In the summer of 1942, a group of liberal-minded bishops in southern France condemned Vichy’s antisemitism. Luft claims that their denunciation of the Statut des Juifs was a turning point in the church’s heretofore hostile or indifferent attitude toward the persecution of Jews.

Around the same time, the archbishop of Toulouse, Jules-Geraud Saliege, proclaimed that “the Jews are our brothers,” a comment that was repeated by other bishops and priests throughout France.

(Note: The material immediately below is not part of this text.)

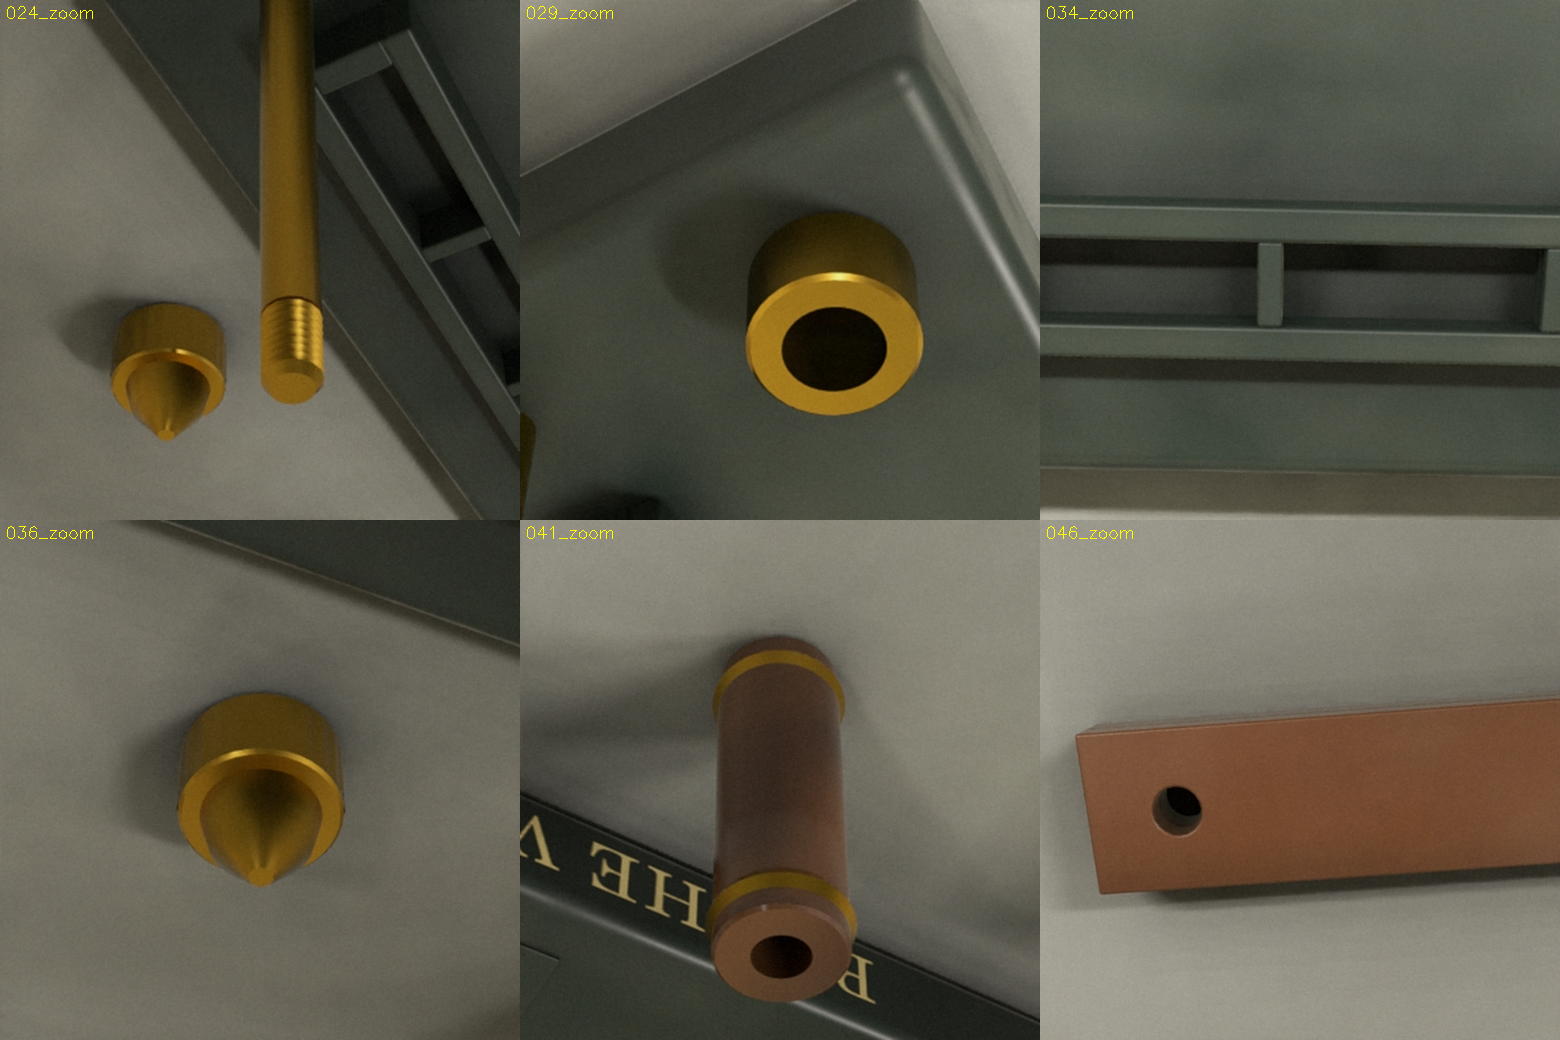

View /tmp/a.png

As for Gerlier, he was in favor of Vichy’s “protective measures” against Jews, but maintained that its policy should be guided by the rules of justice and charity, said Luft. In a direct reference to Jews, Gerlier said, “They belong to mankind … No Christian dare forget that!”

Acting in this spirit, Gerlier condemned Vichy’s deportation of Jews to Nazi death camps in Poland and asked Catholic religious institutes to shelter Jewish children. By Luft’s reckoning, he saved 108 children from being deported to Poland.

In Luft’s estimation, Gerlier represented both sides of the coin –the compassionate and the dark side of the church.

As she put it, “He is emblematic of this behavioral variation during the Holocaust. He praised Vichy and was complicit in its collaboration with the Nazis, yet he protested on behalf of Jews and supported efforts to save them.”